I thought that was what my father wanted. It seemed as though he didn’t respect their marriage anyway. After a few visits, I noticed something was seriously wrong with him. He began to talk about getting back with my mother a lot…in fact, all the time. Then one day he called me to the phone,“Tell your mom what I’m about to do.” I was totally confused until I saw him pick up a normal drinking glass, then fill it with rat poison and water. I begged him not to drink it. I guess I spoke upon deaf ears. He grabbed the phone out of my hand,“If you don’t take me back, I will do this until I die.” I watched in horror as he finished the glass. He continued the same process every visit, for months. I cried and cried. I guess it didn’t matter to him if he ruins me mentally or not.


“His next words were,“I said go and ask them will they take me to the hospital, if I shoot myself!!!””



boyThe summer after my 9th birthday was the last time visiting my father for a long extended period of time. Soon after I arrived at his place, he began drinking. Then he offered to take me outside to shoot a few a rounds from his shotgun. After about an hour of shooting targets we re-entered the house. My dad drank more and more. The more he consumed, the more he talked about my mother. I said to myself, “Here he goes again, about to drink that poison.” He called my mom. She hung up instantly, yelling, “I’m not listing to that foolishness today!” I supposed that spun him for a loop, so he altered his plans. He turned to me, “Go to the neighbor’s house and ask them if I shoot myself will they take me to the hospital.” As the tears flowed from my face, I pleaded with him not to talk like that, and how much he scared me. As I cried, he yelled at me to go to do what he instructed me to do. While standing at the front door, I looked back at him as he stood in kitchen pointing a 12-gauge shotgun at his chest. I jumped out the front door with a message that I had to deliver. They lived right next door, but it seemed forever to get there. Finally, I get there. I didn’t waste any time blurting it out. “My dad said, my dad said, will u take him to the hospital if he shoots himself?” The neighbor told me to tell my dad to quit scaring me and put that gun away. I ran home to tell my dad what was said, hoping he listened to message I gave him. He didn’t listen at all. At that point he had this cold glare in his eyes. His drunken slurs were riddled with hurt and pain. His next words were, “I said, go and ask them will they take me to the hospital, if I shoot myself!!!” Before I could open the door, the room was filled with a glass shattering bang. I glanced at my dad as he fell to the floor, as blood filled the kitchen walls. I ran to him! The closer I got to him, the more gruesome the scene became. I called 9-1-1 as my life changed forever.

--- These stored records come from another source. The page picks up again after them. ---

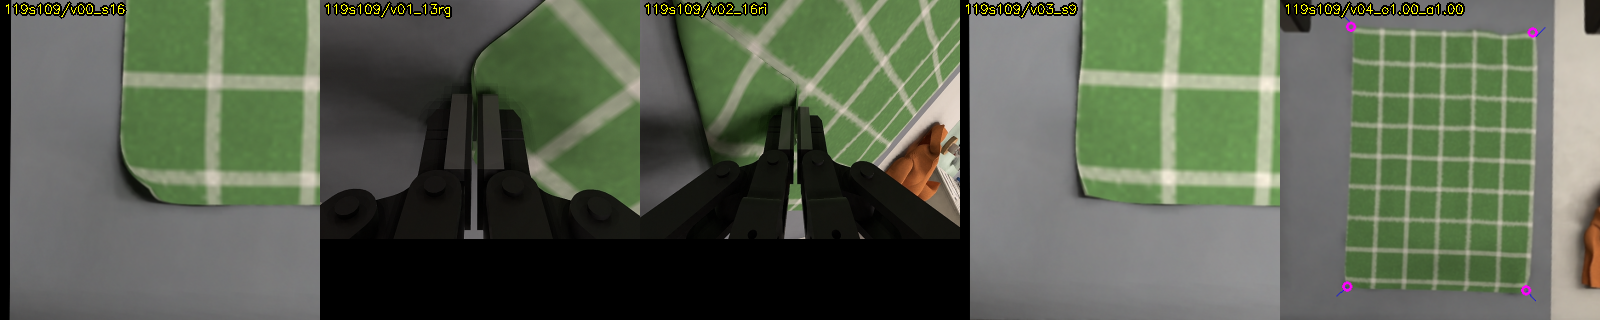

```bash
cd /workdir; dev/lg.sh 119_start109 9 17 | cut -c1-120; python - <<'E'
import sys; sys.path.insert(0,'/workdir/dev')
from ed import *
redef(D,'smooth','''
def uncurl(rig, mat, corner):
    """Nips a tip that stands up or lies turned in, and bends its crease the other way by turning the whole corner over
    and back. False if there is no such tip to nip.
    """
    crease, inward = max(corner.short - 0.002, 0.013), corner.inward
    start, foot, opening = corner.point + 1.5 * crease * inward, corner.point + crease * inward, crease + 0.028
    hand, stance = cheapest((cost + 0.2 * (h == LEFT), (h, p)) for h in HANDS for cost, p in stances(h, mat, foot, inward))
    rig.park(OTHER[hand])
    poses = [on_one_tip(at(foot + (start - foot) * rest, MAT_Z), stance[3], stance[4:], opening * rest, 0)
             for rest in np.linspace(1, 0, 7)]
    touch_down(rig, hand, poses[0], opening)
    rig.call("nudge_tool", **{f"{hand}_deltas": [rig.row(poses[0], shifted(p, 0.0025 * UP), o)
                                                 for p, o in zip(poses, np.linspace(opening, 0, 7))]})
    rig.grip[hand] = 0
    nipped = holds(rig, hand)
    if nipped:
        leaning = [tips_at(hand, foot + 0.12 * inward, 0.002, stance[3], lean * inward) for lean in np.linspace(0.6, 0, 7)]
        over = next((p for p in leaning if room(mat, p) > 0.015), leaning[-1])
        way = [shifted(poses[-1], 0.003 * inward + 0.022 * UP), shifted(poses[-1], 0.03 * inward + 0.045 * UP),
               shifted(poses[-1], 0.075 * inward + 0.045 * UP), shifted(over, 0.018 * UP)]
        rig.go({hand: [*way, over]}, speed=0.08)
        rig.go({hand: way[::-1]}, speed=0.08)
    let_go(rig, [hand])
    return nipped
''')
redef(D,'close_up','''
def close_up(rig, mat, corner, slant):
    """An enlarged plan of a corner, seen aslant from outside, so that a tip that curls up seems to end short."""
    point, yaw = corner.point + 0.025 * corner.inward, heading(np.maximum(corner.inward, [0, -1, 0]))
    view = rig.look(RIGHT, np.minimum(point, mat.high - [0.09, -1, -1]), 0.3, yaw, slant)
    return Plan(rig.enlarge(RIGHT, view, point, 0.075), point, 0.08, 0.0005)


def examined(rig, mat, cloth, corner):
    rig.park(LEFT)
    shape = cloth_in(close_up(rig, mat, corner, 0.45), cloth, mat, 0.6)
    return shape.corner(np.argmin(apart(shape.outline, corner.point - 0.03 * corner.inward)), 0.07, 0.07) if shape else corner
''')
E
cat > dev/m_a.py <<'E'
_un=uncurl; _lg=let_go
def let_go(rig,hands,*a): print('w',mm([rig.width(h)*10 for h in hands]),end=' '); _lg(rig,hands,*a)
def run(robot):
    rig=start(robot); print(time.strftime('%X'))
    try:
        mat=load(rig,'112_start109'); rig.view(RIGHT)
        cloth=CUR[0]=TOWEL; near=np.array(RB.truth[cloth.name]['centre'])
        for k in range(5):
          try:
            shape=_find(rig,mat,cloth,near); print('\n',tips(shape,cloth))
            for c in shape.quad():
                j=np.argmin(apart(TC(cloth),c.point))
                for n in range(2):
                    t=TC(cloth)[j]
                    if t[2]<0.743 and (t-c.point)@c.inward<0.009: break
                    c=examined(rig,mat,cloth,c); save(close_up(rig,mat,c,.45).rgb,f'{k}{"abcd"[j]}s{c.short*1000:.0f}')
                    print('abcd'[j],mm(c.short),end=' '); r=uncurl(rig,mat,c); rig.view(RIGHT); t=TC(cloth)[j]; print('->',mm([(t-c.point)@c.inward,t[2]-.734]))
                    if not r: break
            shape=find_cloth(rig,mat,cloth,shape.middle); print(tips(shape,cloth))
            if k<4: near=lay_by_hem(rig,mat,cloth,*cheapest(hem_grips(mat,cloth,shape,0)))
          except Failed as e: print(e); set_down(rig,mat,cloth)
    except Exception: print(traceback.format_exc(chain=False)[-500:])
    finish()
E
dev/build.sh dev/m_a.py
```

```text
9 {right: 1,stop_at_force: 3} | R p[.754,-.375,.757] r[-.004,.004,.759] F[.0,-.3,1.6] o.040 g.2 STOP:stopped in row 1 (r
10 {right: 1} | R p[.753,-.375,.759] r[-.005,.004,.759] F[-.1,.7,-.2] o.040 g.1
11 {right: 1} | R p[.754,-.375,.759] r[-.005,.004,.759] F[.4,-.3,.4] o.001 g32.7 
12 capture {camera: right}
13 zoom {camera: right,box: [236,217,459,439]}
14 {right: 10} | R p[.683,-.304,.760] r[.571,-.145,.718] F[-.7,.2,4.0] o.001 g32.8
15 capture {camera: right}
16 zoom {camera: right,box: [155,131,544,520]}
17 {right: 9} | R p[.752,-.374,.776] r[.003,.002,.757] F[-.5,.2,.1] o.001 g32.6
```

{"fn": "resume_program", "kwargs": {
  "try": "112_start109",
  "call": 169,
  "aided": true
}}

Just keep this in mind. Maybe-I don’t have ADHD. Maybe-I don’t have a learning disability, Maybe-I don’t need Adderall to focus. Maybe every time I blink my eyes I see my father’s spleen and intestines all over his kitchen walls. In that moment, I could care less about your lecture and weekly standards. I know I may exhaust you, but please don’t give up on me.


As the young man revealed his story, I looked at him in total disbelief. I lingered on every word he uttered. I know demographics and home life are often used to justify certain behaviors, or not being relentless for success. Educators have a legitimate gripe. I’m not disputing it. In several cases it’s very much true. I’m merely stating it may take someone a tad bit longer to be receptive to what you’re feeding them. I don’t think their drive is nonexistence. It’s just in neutral, needing a dream, with the right person to ignite it. This is only one child’s story…there are thousands more. It may be difficult to continuously pell back layers to reach them. However, they do want more in life. So, please don’t give up on them so soon!